From its Geneva branch, the bank developed and implemented policies and procedures for processing these U.S. dollar-denominated transfers through the New York branch in a manner that was designed to conceal relevant information that would permit the institutions and their regulators to determine whether the transactions were lawful and consistent with New York State and U.S. laws and regulations.

Many of the bank’s policies and procedures to omit identifying details about sanctioned parties to U.S. dollar transactions were reviewed and approved by its highest level legal and compliance staff at the Geneva branch. Accordingly, it was the policy of the bank, as directed by its Geneva compliance professionals, to remove or omit Sudanese, Iranian, Burmese or Cuban information from U.S. dollar denominated payment messages.

Personnel in the Geneva office directed, possessed and oversaw these U.S. dollar transactions with the mentality that “Swiss activities are only subject to [laws] in force in the Switzerland and not those aboard.” Furthermore, written economic sanctions directives from the bank’s compliance managers that were in place throughout the review period assured staff that, with respect to U.S. dollar transactions, “the effect of the OFAC [SDN] list does not have any reach (outside of the United States).”

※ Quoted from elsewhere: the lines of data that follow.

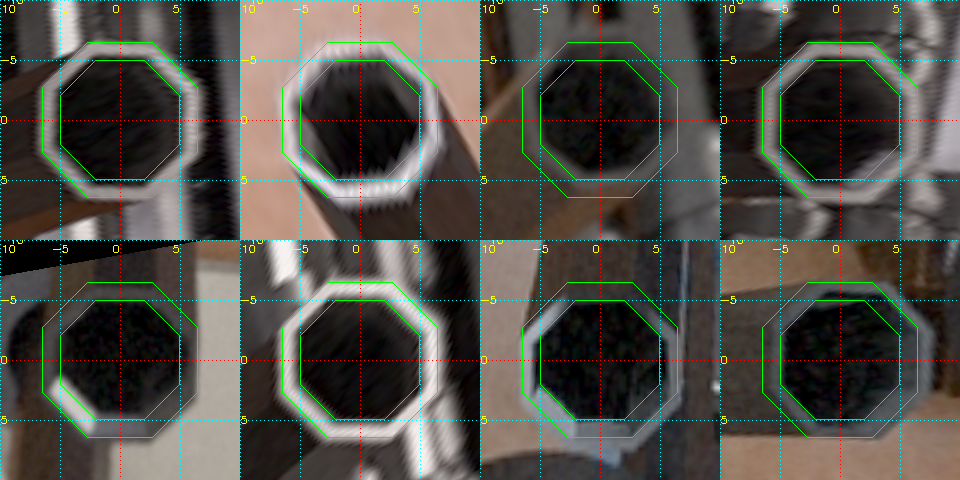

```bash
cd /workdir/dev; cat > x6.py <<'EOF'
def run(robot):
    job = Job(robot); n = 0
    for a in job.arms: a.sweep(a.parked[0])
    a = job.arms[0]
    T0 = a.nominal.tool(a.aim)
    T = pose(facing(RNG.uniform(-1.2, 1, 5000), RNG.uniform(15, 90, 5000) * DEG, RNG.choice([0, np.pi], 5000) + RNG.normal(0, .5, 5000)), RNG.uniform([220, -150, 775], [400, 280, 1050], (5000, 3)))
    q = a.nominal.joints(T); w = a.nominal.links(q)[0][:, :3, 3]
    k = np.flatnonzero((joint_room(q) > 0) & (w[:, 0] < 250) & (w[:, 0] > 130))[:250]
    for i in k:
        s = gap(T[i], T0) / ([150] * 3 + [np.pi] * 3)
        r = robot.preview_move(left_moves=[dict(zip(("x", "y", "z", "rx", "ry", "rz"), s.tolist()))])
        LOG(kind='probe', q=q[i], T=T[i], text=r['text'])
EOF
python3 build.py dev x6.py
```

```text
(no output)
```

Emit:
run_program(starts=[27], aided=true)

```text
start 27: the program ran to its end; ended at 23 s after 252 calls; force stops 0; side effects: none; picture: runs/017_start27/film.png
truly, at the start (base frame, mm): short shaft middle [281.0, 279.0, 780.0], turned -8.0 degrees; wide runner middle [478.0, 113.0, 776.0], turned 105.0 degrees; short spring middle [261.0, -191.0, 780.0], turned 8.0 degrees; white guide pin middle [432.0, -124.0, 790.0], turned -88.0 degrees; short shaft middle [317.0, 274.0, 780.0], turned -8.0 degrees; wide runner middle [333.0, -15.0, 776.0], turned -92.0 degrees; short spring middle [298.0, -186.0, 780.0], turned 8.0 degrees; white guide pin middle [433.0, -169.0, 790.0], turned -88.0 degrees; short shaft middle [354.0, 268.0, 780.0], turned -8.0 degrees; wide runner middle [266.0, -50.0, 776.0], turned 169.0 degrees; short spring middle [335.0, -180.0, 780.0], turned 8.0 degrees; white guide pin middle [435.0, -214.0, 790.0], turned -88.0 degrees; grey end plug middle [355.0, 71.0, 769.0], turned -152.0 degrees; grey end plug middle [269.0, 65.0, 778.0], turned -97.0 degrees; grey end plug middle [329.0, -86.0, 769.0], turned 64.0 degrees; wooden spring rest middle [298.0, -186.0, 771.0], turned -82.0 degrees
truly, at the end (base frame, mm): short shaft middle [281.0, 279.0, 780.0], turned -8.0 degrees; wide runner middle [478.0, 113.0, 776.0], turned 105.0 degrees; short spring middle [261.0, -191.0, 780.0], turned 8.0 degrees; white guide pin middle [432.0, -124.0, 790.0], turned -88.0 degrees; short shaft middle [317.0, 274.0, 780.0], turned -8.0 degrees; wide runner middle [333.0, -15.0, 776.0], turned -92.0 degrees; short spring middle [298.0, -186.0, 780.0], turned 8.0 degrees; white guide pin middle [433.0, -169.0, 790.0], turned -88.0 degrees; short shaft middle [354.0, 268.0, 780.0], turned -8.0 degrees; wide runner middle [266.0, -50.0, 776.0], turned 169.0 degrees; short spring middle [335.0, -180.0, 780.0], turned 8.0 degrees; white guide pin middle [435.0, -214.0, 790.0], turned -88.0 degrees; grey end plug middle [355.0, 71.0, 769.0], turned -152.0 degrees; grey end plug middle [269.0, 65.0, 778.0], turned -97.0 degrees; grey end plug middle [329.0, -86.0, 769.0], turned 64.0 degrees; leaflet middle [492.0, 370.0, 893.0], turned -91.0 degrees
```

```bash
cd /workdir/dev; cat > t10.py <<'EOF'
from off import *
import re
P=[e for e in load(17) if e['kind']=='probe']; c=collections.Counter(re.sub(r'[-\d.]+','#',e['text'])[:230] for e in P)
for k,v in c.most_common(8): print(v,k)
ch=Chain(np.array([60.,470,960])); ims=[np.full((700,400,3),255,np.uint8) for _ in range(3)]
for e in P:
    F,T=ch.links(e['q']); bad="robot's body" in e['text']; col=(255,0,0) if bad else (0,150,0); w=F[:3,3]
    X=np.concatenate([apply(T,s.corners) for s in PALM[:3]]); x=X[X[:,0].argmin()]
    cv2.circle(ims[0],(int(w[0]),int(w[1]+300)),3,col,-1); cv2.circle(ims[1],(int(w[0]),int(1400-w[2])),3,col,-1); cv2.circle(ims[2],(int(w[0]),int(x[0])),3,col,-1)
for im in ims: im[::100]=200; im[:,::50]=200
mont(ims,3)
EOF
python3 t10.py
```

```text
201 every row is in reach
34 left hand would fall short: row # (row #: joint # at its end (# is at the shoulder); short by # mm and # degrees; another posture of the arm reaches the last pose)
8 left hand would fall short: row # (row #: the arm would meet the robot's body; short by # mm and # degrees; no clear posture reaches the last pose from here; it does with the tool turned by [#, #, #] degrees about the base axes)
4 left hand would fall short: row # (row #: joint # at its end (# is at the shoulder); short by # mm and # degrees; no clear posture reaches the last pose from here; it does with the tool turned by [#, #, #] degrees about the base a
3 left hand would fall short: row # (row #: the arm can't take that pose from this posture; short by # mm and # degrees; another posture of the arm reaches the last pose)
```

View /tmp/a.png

“In addition, interviews of numerous bank employees, including its legal and compliance professionals, revealed that many of the bank’s staff who were involved with, or had knowledge of, the bank’s business with sanctioned parties claimed ignorance of U.S. sanctions laws and the fact that they applied or could be applied to foreign banks engaged in U.S. dollar denominated transactions—despite contrary admonitions from their colleagues at the New York Branch,” the NYDFS stated.

Although Crédit Agricole has terminated most of the employees involved in the improper conduct, one of those individuals remains employed by the bank: a relationship manager who at the time had responsibility for Iranian clients and drafted the 2005 memo detailing the bank’s policy on non-transparency related to U.S. dollar payments for Iranian clients. NYDFS said it has ordered the bank “to take all steps necessary” to terminate this individual.